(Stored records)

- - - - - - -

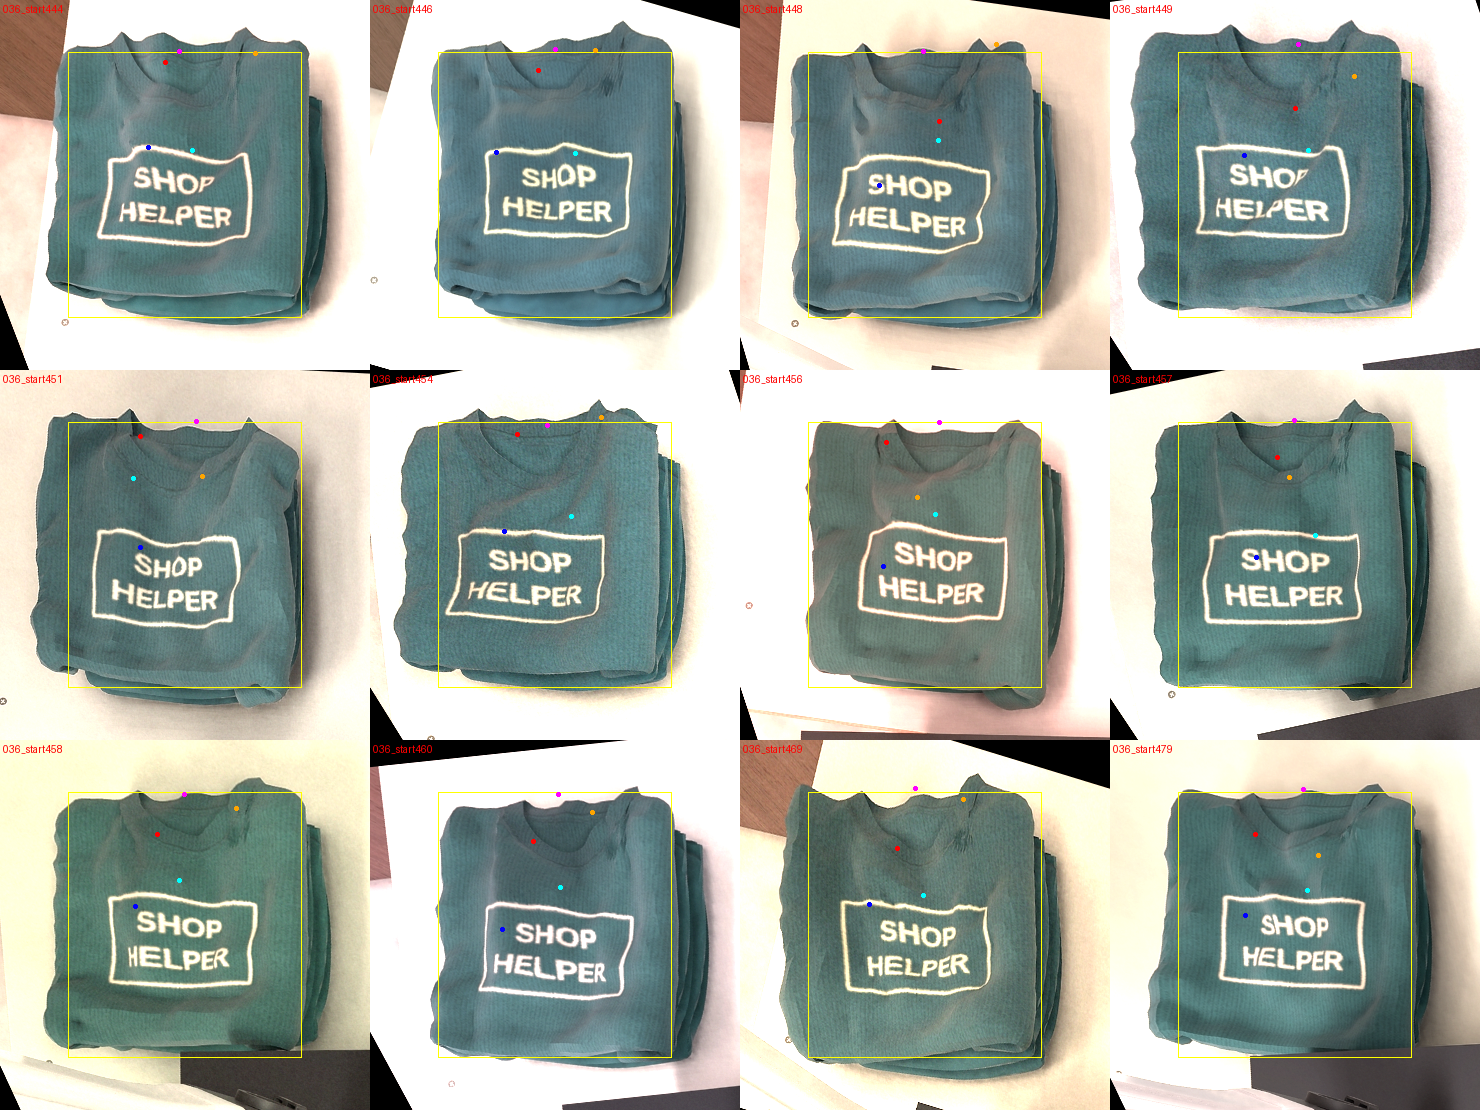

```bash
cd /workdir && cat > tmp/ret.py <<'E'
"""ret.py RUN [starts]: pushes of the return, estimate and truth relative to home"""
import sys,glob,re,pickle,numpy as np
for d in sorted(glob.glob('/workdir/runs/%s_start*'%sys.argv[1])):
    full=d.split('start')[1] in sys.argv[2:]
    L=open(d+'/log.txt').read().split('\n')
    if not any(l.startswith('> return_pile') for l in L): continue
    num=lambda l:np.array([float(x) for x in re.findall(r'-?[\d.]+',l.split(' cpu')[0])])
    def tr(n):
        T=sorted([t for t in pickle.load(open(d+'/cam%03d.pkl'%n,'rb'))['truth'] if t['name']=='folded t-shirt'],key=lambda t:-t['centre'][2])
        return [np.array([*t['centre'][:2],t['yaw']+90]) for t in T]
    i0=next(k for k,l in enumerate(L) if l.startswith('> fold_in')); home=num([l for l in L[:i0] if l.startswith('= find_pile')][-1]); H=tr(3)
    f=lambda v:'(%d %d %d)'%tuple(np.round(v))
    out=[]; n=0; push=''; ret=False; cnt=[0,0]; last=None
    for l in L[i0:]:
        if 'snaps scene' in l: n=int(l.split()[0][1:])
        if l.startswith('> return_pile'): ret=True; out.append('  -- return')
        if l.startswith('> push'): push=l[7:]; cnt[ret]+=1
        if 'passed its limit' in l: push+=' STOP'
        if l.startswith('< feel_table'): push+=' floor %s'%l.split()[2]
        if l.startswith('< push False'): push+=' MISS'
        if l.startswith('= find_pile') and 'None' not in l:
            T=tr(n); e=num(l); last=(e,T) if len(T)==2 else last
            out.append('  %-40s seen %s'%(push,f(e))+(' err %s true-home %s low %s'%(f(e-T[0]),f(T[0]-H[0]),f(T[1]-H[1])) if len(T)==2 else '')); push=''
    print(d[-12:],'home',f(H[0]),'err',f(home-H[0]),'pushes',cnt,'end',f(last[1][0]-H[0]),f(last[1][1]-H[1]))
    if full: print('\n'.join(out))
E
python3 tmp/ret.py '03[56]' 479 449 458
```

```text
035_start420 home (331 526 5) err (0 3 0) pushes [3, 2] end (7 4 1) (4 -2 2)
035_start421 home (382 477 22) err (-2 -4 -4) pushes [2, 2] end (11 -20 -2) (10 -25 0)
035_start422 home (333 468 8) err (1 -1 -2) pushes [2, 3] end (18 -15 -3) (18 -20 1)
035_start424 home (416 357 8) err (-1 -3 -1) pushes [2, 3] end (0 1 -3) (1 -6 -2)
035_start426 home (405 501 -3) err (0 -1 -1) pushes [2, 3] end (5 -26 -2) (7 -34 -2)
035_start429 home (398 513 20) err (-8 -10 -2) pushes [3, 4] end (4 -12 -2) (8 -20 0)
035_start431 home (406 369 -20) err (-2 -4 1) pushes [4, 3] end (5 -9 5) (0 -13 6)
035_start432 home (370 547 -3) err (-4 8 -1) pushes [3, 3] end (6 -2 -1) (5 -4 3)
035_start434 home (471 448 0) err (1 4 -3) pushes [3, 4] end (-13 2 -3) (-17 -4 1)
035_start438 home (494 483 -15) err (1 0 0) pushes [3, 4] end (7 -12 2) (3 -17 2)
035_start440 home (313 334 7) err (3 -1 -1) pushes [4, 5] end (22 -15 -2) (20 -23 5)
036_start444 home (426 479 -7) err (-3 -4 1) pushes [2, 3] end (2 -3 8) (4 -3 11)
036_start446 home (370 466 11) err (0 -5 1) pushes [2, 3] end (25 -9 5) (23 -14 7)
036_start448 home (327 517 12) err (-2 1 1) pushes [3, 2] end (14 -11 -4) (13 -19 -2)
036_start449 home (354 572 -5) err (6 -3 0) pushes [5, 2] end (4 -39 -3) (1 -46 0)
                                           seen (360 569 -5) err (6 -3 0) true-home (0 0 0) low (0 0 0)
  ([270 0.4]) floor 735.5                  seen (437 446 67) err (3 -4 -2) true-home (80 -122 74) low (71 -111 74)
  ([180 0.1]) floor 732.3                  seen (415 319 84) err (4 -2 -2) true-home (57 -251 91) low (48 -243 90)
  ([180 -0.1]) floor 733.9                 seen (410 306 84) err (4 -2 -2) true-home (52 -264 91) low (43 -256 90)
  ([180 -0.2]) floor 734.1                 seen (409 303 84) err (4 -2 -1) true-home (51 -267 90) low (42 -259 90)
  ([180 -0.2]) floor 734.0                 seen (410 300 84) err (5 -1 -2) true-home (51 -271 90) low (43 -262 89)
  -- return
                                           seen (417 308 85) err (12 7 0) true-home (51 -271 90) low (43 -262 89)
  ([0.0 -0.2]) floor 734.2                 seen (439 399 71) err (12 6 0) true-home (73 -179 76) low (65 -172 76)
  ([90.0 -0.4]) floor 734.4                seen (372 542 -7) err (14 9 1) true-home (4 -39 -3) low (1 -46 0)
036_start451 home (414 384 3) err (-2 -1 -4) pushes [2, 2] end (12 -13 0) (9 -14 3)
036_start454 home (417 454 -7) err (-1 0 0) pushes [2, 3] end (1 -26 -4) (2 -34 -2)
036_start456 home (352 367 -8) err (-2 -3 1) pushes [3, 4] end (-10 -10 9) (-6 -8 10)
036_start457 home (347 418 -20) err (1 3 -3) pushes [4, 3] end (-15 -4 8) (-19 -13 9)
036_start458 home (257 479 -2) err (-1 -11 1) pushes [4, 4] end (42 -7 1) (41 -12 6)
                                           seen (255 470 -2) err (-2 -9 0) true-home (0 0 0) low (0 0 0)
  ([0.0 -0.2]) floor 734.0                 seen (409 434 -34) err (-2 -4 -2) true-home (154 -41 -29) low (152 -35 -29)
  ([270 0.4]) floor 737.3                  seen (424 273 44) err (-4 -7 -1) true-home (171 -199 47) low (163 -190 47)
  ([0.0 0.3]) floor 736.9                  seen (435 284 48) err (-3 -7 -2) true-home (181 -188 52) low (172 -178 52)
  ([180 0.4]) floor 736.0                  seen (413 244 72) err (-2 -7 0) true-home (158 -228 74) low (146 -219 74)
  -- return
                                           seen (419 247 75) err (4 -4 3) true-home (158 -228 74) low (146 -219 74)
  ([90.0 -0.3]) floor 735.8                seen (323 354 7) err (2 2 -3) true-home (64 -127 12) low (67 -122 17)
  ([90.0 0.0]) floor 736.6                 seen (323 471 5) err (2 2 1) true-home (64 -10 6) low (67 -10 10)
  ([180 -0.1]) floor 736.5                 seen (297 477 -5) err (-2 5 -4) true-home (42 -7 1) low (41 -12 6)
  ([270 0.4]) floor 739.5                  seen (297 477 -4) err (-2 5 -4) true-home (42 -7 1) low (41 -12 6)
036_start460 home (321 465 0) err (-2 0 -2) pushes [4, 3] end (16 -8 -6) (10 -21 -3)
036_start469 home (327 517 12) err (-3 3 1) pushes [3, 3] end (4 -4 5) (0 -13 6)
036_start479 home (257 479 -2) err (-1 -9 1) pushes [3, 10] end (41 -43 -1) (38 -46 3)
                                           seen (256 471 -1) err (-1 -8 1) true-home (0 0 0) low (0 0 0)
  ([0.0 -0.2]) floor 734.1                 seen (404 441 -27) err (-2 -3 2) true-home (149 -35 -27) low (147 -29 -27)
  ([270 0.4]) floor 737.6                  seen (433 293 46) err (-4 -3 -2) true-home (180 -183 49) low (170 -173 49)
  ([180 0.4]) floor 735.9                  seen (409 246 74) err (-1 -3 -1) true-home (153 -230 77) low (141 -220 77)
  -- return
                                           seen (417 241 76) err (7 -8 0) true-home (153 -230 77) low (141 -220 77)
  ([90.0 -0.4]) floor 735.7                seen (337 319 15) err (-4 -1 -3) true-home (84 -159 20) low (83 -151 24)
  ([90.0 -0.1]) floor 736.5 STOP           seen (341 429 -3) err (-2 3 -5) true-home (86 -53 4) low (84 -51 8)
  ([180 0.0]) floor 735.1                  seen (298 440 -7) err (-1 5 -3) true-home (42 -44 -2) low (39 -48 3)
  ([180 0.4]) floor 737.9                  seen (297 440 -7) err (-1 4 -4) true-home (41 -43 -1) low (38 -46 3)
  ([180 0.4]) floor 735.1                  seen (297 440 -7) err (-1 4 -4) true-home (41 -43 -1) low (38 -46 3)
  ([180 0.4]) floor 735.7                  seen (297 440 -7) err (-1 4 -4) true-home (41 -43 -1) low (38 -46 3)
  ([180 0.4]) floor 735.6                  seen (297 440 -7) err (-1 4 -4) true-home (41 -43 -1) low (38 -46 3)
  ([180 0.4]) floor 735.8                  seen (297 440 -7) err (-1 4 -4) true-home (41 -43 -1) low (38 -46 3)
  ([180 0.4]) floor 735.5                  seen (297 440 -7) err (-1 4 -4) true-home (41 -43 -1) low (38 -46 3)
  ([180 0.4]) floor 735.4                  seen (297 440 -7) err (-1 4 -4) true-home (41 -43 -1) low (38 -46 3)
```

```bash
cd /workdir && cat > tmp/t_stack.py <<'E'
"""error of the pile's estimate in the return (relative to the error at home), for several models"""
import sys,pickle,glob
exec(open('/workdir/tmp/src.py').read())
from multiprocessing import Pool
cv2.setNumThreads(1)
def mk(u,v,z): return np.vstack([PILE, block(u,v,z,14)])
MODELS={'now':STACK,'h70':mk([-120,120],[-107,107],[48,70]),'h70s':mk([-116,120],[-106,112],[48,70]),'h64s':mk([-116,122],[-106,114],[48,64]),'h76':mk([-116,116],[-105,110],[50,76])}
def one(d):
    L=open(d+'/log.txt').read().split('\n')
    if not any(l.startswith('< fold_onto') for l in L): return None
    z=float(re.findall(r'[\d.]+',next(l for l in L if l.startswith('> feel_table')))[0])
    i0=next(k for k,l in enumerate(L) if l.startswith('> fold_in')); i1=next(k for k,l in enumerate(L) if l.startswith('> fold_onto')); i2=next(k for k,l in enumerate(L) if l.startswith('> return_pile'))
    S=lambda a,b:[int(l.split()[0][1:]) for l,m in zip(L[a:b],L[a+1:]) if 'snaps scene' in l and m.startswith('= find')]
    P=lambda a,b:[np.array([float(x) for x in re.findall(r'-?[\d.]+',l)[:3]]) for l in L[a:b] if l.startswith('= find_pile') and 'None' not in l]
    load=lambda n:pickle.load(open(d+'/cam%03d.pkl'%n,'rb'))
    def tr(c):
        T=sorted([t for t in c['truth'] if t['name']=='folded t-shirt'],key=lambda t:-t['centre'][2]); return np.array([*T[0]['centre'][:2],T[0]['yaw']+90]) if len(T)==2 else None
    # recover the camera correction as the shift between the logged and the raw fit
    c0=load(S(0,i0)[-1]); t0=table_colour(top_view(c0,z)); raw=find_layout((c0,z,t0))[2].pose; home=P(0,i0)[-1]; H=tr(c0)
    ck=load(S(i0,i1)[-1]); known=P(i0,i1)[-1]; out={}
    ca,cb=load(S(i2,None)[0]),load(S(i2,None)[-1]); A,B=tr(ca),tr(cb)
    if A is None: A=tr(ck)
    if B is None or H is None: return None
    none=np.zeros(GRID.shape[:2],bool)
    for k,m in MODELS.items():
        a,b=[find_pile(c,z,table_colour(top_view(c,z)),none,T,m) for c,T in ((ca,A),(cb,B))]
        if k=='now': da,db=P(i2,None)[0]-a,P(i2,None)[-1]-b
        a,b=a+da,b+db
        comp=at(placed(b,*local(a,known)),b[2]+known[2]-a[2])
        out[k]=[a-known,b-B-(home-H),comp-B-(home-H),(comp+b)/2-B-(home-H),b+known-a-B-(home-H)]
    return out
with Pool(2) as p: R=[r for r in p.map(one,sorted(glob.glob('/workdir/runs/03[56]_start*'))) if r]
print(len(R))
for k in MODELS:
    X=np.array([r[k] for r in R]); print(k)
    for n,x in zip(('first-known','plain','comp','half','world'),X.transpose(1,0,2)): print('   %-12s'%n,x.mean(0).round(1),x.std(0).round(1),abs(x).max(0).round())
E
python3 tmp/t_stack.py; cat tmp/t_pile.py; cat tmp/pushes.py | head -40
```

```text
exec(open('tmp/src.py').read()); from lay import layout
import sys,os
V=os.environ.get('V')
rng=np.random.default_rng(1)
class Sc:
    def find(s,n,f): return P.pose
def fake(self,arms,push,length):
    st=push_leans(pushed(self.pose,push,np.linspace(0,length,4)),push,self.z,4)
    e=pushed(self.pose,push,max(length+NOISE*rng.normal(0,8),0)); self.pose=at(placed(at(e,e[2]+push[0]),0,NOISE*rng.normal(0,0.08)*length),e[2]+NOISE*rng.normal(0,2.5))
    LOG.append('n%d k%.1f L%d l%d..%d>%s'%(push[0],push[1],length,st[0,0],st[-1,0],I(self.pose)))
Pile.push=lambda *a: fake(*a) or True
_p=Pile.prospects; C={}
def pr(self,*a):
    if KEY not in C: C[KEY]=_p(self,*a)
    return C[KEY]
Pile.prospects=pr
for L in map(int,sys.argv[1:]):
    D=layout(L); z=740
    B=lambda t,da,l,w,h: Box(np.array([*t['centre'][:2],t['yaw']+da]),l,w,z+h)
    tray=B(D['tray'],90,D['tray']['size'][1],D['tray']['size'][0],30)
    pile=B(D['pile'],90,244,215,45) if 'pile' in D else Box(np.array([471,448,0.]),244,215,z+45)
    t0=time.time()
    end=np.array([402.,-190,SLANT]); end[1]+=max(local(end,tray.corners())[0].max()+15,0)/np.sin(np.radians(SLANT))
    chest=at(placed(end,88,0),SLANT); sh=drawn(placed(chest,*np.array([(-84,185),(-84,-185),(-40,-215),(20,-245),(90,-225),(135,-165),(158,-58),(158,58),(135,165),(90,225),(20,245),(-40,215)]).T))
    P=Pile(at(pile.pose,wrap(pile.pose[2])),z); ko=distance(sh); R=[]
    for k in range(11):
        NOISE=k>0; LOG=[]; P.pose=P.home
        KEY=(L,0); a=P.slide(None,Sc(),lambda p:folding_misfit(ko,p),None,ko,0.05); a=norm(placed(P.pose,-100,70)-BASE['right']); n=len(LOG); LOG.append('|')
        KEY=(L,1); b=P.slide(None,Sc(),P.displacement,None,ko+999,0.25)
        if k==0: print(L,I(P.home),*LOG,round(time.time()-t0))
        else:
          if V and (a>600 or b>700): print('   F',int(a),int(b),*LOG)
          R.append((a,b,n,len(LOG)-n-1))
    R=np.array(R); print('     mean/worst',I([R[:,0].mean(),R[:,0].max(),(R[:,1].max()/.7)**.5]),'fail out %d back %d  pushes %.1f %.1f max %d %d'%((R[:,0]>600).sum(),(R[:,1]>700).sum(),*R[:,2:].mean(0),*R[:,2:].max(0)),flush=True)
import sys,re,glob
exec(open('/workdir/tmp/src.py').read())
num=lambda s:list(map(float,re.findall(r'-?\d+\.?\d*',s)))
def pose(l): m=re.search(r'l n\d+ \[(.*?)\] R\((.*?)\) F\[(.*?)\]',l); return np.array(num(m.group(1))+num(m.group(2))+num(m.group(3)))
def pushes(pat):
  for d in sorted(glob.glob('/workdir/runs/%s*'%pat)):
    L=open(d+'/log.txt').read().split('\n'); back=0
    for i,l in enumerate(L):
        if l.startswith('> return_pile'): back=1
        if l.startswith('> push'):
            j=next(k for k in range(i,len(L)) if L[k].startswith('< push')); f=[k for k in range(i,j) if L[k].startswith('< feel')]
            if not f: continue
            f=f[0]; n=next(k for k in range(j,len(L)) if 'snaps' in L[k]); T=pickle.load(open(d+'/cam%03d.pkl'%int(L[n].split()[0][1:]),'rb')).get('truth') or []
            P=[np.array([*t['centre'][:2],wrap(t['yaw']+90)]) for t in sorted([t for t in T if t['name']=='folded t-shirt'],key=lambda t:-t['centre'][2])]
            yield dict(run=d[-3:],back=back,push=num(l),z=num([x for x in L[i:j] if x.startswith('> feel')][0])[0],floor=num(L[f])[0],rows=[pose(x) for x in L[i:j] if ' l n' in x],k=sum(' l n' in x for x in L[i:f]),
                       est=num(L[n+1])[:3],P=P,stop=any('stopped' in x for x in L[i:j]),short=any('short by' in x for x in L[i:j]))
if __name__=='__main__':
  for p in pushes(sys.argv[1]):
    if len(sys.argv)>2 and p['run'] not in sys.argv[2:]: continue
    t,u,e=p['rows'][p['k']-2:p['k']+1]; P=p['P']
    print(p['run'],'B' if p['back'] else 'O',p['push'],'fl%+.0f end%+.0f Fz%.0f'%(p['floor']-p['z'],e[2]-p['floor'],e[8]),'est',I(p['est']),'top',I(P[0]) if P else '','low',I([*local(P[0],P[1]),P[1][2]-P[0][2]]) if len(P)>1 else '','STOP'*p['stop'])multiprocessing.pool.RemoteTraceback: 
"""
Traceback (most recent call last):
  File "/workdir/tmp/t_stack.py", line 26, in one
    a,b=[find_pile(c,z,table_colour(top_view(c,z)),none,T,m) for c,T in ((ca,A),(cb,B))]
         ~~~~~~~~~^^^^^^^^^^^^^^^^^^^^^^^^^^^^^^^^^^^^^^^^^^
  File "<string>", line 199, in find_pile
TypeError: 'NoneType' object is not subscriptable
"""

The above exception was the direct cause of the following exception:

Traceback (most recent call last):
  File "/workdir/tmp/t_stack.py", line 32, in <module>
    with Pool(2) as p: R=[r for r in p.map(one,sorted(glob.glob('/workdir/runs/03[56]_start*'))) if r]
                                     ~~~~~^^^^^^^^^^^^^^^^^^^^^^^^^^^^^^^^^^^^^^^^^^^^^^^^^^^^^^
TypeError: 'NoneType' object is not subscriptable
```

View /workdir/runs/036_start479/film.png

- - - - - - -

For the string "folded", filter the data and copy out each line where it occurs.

        T=sorted([t for t in pickle.load(open(d+'/cam%03d.pkl'%n,'rb'))['truth'] if t['name']=='folded t-shirt'],key=lambda t:-t['centre'][2])
        T=sorted([t for t in c['truth'] if t['name']=='folded t-shirt'],key=lambda t:-t['centre'][2]); return np.array([*T[0]['centre'][:2],T[0]['yaw']+90]) if len(T)==2 else None
            P=[np.array([*t['centre'][:2],wrap(t['yaw']+90)]) for t in sorted([t for t in T if t['name']=='folded t-shirt'],key=lambda t:-t['centre'][2])]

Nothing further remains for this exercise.